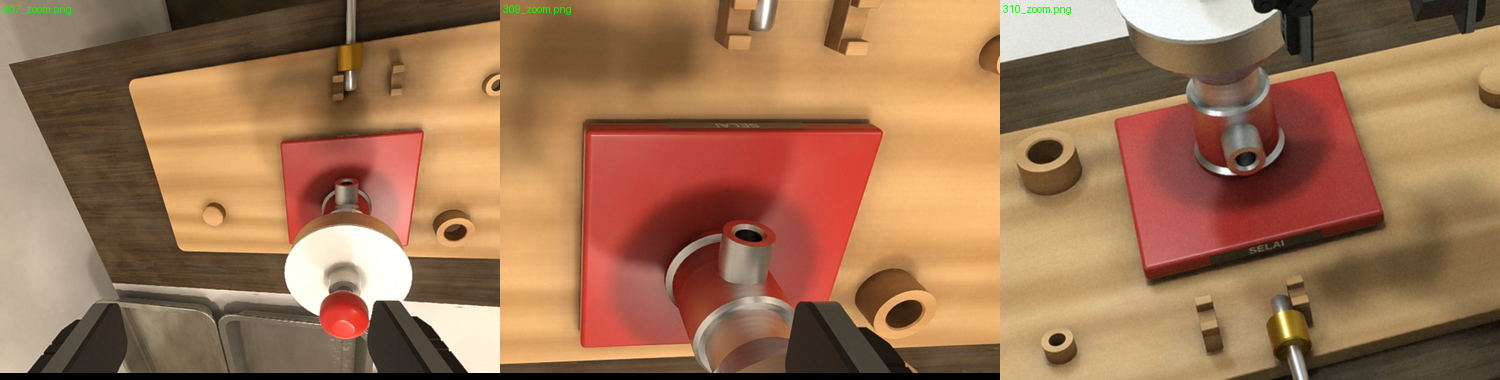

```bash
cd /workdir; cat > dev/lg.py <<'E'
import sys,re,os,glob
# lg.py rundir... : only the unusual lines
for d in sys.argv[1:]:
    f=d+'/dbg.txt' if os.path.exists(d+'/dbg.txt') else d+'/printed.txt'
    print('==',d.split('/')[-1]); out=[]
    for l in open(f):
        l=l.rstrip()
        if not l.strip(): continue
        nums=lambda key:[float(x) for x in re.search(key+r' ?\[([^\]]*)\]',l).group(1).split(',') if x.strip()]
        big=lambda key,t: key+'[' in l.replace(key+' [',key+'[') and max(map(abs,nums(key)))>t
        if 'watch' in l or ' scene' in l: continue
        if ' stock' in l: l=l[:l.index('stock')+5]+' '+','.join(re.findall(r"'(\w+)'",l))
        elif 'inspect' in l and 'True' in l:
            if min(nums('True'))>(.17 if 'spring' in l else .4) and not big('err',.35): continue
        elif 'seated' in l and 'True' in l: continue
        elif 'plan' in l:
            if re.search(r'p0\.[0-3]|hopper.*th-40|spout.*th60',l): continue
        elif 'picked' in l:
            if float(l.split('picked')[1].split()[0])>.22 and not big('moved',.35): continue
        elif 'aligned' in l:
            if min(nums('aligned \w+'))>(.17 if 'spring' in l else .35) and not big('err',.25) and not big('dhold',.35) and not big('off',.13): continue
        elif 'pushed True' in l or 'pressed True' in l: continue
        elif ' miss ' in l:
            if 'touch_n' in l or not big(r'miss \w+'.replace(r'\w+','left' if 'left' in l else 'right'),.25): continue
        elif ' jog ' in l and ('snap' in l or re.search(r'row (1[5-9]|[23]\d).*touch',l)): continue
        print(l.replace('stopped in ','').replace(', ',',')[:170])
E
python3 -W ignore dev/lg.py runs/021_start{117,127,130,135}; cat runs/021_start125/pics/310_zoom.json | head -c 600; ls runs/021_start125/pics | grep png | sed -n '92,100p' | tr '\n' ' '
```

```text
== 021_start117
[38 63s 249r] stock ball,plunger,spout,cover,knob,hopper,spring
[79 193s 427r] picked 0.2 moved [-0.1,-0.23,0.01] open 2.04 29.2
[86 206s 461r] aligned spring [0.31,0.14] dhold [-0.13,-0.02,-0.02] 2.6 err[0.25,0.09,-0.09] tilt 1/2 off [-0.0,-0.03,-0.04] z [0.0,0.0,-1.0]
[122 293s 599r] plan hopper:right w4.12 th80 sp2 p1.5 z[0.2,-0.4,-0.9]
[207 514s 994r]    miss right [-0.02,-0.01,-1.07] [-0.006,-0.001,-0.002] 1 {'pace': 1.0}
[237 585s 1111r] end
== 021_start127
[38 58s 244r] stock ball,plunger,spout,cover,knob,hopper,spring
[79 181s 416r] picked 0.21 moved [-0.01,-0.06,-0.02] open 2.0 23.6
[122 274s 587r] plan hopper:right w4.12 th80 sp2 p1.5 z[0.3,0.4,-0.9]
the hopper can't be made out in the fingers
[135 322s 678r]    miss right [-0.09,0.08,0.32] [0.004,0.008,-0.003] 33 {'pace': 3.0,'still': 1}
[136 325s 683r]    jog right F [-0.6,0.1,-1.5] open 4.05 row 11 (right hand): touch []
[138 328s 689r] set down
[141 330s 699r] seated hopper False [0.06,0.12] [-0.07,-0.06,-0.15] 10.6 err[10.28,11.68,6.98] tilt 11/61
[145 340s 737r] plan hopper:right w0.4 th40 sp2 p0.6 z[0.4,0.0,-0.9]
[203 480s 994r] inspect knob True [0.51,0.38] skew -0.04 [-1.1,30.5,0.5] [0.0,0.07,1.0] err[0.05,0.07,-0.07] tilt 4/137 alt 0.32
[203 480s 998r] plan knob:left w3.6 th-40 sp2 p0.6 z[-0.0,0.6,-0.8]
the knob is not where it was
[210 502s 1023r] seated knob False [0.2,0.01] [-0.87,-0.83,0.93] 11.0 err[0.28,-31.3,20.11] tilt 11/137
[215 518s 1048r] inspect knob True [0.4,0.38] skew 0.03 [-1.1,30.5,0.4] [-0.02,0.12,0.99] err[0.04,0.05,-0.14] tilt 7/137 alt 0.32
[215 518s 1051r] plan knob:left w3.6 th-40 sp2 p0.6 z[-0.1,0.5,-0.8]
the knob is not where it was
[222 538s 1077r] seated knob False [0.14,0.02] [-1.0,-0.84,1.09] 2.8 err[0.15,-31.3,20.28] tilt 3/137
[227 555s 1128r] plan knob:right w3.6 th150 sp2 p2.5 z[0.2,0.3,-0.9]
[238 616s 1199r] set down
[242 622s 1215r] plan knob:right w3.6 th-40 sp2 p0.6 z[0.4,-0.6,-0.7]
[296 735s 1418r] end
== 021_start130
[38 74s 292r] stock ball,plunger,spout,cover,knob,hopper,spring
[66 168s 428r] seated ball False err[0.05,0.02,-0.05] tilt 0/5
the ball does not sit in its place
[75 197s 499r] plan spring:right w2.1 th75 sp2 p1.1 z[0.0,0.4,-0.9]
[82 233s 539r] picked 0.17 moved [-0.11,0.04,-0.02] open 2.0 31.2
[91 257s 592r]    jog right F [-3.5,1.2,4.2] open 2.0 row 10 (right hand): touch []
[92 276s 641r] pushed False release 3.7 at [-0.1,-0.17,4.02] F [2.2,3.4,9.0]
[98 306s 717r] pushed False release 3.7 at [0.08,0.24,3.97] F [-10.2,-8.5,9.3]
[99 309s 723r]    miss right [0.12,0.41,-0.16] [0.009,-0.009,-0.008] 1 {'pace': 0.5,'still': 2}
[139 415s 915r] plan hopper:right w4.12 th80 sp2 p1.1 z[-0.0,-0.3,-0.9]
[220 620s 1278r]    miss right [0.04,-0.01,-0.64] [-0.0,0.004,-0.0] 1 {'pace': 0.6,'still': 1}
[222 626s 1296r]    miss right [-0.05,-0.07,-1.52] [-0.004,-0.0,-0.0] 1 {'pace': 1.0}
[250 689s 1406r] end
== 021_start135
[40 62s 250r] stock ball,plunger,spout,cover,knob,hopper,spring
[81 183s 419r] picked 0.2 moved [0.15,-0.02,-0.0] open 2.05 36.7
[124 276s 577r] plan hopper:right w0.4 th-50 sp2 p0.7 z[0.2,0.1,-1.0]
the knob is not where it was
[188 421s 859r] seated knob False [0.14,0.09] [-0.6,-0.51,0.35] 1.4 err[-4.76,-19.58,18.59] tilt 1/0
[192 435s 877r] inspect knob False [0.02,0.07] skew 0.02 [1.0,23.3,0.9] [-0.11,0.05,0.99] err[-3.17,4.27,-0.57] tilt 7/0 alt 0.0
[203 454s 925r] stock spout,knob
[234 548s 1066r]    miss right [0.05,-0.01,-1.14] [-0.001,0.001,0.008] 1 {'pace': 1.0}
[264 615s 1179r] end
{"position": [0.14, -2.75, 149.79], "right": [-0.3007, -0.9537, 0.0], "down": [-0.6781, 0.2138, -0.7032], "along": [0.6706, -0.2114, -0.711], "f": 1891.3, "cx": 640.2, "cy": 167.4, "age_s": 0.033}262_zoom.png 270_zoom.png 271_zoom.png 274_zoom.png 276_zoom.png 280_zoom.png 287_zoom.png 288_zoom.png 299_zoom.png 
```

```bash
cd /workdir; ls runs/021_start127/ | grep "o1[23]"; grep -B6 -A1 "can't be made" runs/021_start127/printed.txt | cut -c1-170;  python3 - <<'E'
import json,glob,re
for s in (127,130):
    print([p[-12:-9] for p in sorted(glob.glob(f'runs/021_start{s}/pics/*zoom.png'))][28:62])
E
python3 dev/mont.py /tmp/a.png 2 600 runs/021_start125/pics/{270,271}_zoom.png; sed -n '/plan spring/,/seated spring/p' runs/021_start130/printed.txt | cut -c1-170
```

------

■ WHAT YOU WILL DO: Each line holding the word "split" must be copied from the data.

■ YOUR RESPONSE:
    print('==',d.split('/')[-1]); out=[]
        nums=lambda key:[float(x) for x in re.search(key+r' ?\[([^\]]*)\]',l).group(1).split(',') if x.strip()]
            if float(l.split('picked')[1].split()[0])>.22 and not big('moved',.35): continue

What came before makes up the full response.